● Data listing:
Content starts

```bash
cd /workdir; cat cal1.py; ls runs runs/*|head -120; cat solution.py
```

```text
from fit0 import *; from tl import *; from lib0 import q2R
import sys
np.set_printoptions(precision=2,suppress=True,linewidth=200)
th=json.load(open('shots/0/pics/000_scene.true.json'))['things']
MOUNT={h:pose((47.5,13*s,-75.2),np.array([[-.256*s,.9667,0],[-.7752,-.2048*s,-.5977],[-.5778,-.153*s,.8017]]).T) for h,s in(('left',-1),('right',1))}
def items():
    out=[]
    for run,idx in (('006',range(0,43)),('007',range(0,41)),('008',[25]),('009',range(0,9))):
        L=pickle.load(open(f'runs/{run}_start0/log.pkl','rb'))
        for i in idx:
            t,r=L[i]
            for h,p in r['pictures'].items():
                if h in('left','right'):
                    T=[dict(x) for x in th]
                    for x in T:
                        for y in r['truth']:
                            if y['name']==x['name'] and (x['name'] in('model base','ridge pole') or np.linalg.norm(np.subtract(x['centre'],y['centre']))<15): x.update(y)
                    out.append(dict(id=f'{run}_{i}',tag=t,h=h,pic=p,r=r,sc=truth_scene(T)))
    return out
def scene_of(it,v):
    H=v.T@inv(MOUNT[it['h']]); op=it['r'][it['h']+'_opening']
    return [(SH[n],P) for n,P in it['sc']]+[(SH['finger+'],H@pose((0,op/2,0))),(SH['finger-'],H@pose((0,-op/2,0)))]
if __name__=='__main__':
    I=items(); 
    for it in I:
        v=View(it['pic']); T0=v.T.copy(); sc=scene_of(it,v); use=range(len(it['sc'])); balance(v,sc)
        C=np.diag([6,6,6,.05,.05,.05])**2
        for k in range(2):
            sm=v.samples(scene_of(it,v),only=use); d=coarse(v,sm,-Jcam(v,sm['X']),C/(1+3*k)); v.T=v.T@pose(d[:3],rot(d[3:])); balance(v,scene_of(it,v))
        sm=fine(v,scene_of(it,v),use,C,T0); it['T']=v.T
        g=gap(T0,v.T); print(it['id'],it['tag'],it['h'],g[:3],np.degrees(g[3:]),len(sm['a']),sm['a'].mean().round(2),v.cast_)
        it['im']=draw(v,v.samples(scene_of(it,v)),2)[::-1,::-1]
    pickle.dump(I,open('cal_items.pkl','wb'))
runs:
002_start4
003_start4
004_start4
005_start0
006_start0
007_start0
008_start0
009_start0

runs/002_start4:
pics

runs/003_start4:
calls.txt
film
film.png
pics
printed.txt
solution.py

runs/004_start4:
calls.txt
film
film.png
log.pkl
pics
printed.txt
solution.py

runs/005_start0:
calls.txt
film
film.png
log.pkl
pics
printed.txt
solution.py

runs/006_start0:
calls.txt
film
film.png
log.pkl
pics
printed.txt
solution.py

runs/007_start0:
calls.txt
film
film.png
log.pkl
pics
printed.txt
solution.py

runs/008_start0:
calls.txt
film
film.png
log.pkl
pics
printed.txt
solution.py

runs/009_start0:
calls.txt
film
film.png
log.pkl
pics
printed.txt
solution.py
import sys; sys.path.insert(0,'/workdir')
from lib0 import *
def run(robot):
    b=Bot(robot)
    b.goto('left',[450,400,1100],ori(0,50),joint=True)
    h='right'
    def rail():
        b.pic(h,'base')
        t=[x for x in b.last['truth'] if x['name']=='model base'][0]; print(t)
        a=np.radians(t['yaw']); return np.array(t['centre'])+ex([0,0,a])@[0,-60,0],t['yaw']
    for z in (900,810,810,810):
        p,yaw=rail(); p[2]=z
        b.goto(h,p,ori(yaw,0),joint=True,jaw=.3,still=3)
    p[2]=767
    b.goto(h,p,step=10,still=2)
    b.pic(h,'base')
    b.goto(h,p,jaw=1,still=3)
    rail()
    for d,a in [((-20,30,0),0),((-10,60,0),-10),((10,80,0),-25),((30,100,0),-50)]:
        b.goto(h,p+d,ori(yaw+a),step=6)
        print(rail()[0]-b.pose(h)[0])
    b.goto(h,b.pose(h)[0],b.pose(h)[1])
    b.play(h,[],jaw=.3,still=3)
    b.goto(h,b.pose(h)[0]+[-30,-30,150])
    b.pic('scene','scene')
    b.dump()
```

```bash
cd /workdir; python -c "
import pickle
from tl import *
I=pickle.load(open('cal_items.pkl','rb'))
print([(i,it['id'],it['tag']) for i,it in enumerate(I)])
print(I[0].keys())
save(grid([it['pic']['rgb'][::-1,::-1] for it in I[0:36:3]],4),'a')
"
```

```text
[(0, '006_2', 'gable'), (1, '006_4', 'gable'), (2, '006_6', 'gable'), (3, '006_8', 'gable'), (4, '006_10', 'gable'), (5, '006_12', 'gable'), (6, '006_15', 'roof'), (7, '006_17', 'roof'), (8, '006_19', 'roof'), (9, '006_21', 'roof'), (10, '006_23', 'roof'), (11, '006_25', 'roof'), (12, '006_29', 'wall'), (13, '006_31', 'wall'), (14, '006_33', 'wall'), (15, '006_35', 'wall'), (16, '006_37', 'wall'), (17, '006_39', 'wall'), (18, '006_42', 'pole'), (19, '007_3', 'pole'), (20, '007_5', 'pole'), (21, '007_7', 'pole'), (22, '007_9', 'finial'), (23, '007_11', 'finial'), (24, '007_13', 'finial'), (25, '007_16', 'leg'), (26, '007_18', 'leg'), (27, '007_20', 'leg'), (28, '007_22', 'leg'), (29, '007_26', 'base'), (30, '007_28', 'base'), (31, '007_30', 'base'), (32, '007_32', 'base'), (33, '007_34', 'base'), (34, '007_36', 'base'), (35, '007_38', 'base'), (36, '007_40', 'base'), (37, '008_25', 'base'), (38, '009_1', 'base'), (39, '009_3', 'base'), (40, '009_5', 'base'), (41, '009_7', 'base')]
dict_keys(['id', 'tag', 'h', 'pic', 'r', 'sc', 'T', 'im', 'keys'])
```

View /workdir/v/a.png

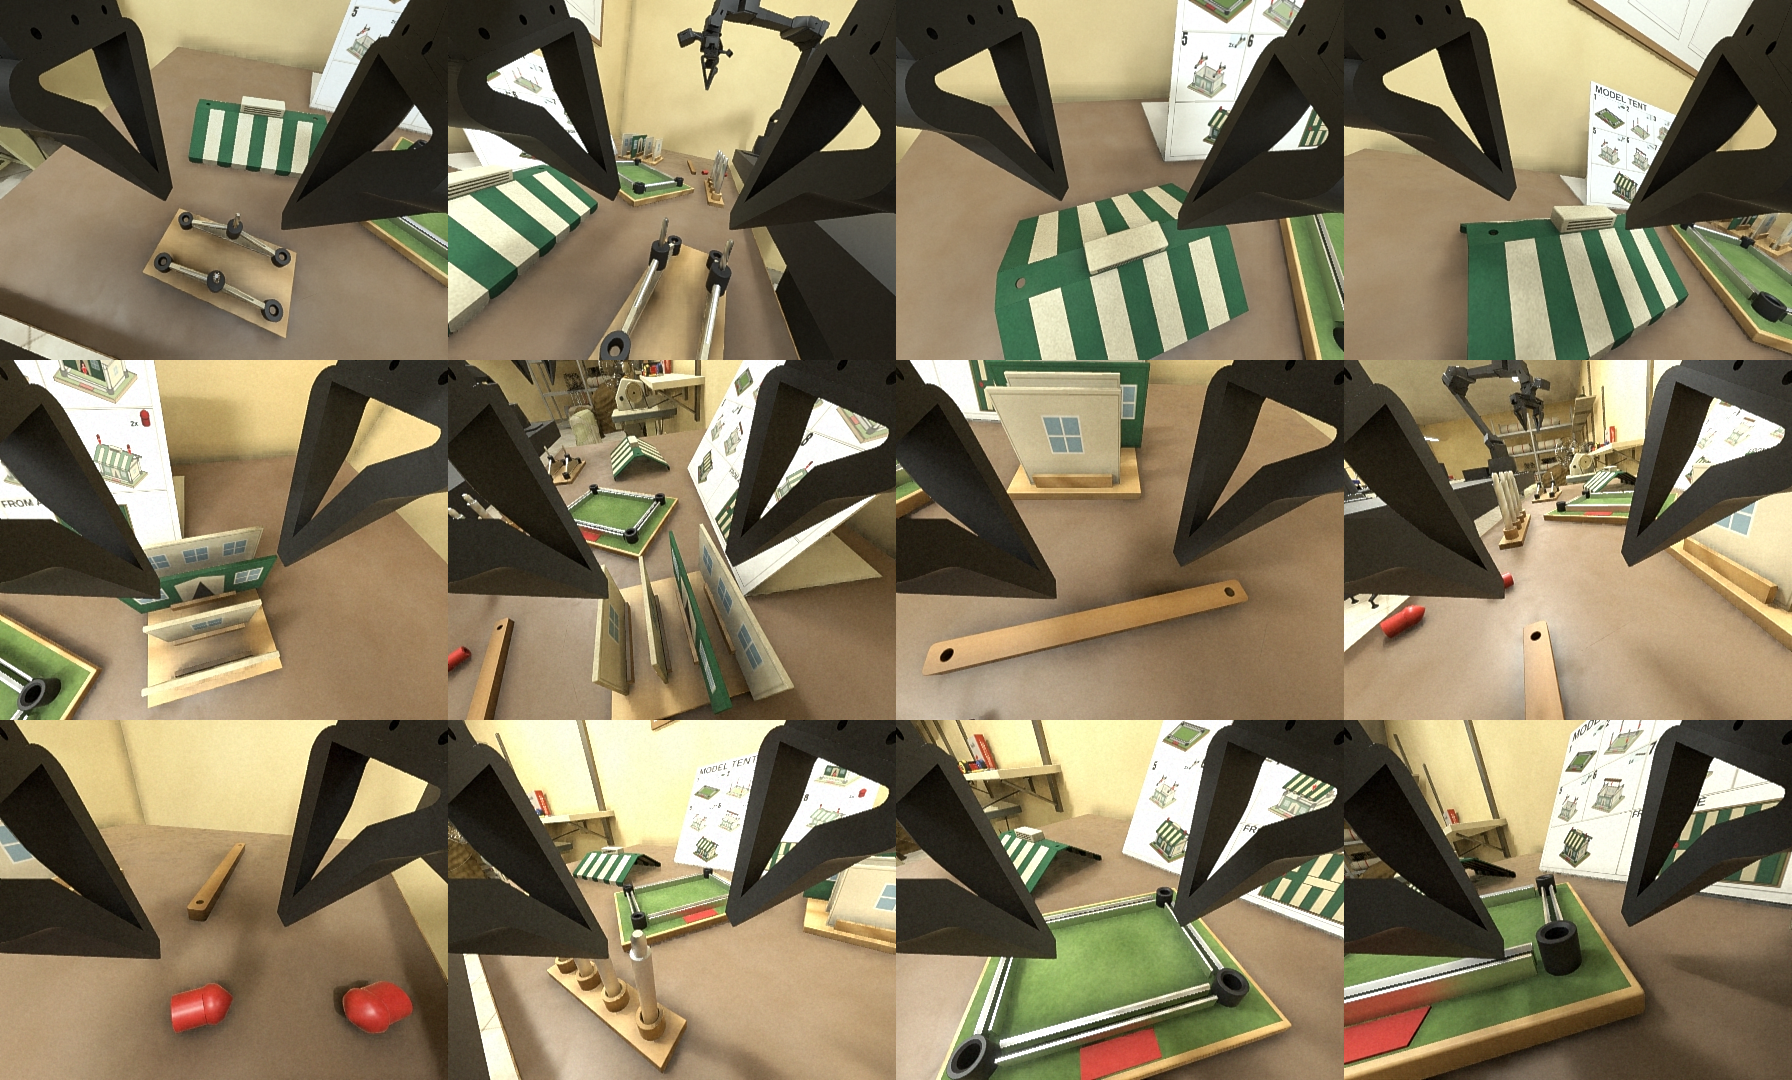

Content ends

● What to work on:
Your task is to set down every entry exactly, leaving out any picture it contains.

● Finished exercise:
```bash
cd /workdir; cat cal1.py; ls runs runs/*|head -120; cat solution.py
```

```text
from fit0 import *; from tl import *; from lib0 import q2R
import sys
np.set_printoptions(precision=2,suppress=True,linewidth=200)
th=json.load(open('shots/0/pics/000_scene.true.json'))['things']
MOUNT={h:pose((47.5,13*s,-75.2),np.array([[-.256*s,.9667,0],[-.7752,-.2048*s,-.5977],[-.5778,-.153*s,.8017]]).T) for h,s in(('left',-1),('right',1))}
def items():
    out=[]
    for run,idx in (('006',range(0,43)),('007',range(0,41)),('008',[25]),('009',range(0,9))):
        L=pickle.load(open(f'runs/{run}_start0/log.pkl','rb'))
        for i in idx:
            t,r=L[i]
            for h,p in r['pictures'].items():
                if h in('left','right'):
                    T=[dict(x) for x in th]
                    for x in T:
                        for y in r['truth']:
                            if y['name']==x['name'] and (x['name'] in('model base','ridge pole') or np.linalg.norm(np.subtract(x['centre'],y['centre']))<15): x.update(y)
                    out.append(dict(id=f'{run}_{i}',tag=t,h=h,pic=p,r=r,sc=truth_scene(T)))
    return out
def scene_of(it,v):
    H=v.T@inv(MOUNT[it['h']]); op=it['r'][it['h']+'_opening']
    return [(SH[n],P) for n,P in it['sc']]+[(SH['finger+'],H@pose((0,op/2,0))),(SH['finger-'],H@pose((0,-op/2,0)))]
if __name__=='__main__':
    I=items(); 
    for it in I:
        v=View(it['pic']); T0=v.T.copy(); sc=scene_of(it,v); use=range(len(it['sc'])); balance(v,sc)
        C=np.diag([6,6,6,.05,.05,.05])**2
        for k in range(2):
            sm=v.samples(scene_of(it,v),only=use); d=coarse(v,sm,-Jcam(v,sm['X']),C/(1+3*k)); v.T=v.T@pose(d[:3],rot(d[3:])); balance(v,scene_of(it,v))
        sm=fine(v,scene_of(it,v),use,C,T0); it['T']=v.T
        g=gap(T0,v.T); print(it['id'],it['tag'],it['h'],g[:3],np.degrees(g[3:]),len(sm['a']),sm['a'].mean().round(2),v.cast_)
        it['im']=draw(v,v.samples(scene_of(it,v)),2)[::-1,::-1]
    pickle.dump(I,open('cal_items.pkl','wb'))
runs:
002_start4
003_start4
004_start4
005_start0
006_start0
007_start0
008_start0
009_start0

runs/002_start4:
pics

runs/003_start4:
calls.txt
film
film.png
pics
printed.txt
solution.py

runs/004_start4:
calls.txt
film
film.png
log.pkl
pics
printed.txt
solution.py

runs/005_start0:
calls.txt
film
film.png
log.pkl
pics
printed.txt
solution.py

runs/006_start0:
calls.txt
film
film.png
log.pkl
pics
printed.txt
solution.py

runs/007_start0:
calls.txt
film
film.png
log.pkl
pics
printed.txt
solution.py

runs/008_start0:
calls.txt
film
film.png
log.pkl
pics
printed.txt
solution.py

runs/009_start0:
calls.txt
film
film.png
log.pkl
pics
printed.txt
solution.py
import sys; sys.path.insert(0,'/workdir')
from lib0 import *
def run(robot):
    b=Bot(robot)
    b.goto('left',[450,400,1100],ori(0,50),joint=True)
    h='right'
    def rail():
        b.pic(h,'base')
        t=[x for x in b.last['truth'] if x['name']=='model base'][0]; print(t)
        a=np.radians(t['yaw']); return np.array(t['centre'])+ex([0,0,a])@[0,-60,0],t['yaw']
    for z in (900,810,810,810):
        p,yaw=rail(); p[2]=z
        b.goto(h,p,ori(yaw,0),joint=True,jaw=.3,still=3)
    p[2]=767
    b.goto(h,p,step=10,still=2)
    b.pic(h,'base')
    b.goto(h,p,jaw=1,still=3)
    rail()
    for d,a in [((-20,30,0),0),((-10,60,0),-10),((10,80,0),-25),((30,100,0),-50)]:
        b.goto(h,p+d,ori(yaw+a),step=6)
        print(rail()[0]-b.pose(h)[0])
    b.goto(h,b.pose(h)[0],b.pose(h)[1])
    b.play(h,[],jaw=.3,still=3)
    b.goto(h,b.pose(h)[0]+[-30,-30,150])
    b.pic('scene','scene')
    b.dump()
```

```bash
cd /workdir; python -c "
import pickle
from tl import *
I=pickle.load(open('cal_items.pkl','rb'))
print([(i,it['id'],it['tag']) for i,it in enumerate(I)])
print(I[0].keys())
save(grid([it['pic']['rgb'][::-1,::-1] for it in I[0:36:3]],4),'a')
"
```

```text
[(0, '006_2', 'gable'), (1, '006_4', 'gable'), (2, '006_6', 'gable'), (3, '006_8', 'gable'), (4, '006_10', 'gable'), (5, '006_12', 'gable'), (6, '006_15', 'roof'), (7, '006_17', 'roof'), (8, '006_19', 'roof'), (9, '006_21', 'roof'), (10, '006_23', 'roof'), (11, '006_25', 'roof'), (12, '006_29', 'wall'), (13, '006_31', 'wall'), (14, '006_33', 'wall'), (15, '006_35', 'wall'), (16, '006_37', 'wall'), (17, '006_39', 'wall'), (18, '006_42', 'pole'), (19, '007_3', 'pole'), (20, '007_5', 'pole'), (21, '007_7', 'pole'), (22, '007_9', 'finial'), (23, '007_11', 'finial'), (24, '007_13', 'finial'), (25, '007_16', 'leg'), (26, '007_18', 'leg'), (27, '007_20', 'leg'), (28, '007_22', 'leg'), (29, '007_26', 'base'), (30, '007_28', 'base'), (31, '007_30', 'base'), (32, '007_32', 'base'), (33, '007_34', 'base'), (34, '007_36', 'base'), (35, '007_38', 'base'), (36, '007_40', 'base'), (37, '008_25', 'base'), (38, '009_1', 'base'), (39, '009_3', 'base'), (40, '009_5', 'base'), (41, '009_7', 'base')]
dict_keys(['id', 'tag', 'h', 'pic', 'r', 'sc', 'T', 'im', 'keys'])
```

View /workdir/v/a.png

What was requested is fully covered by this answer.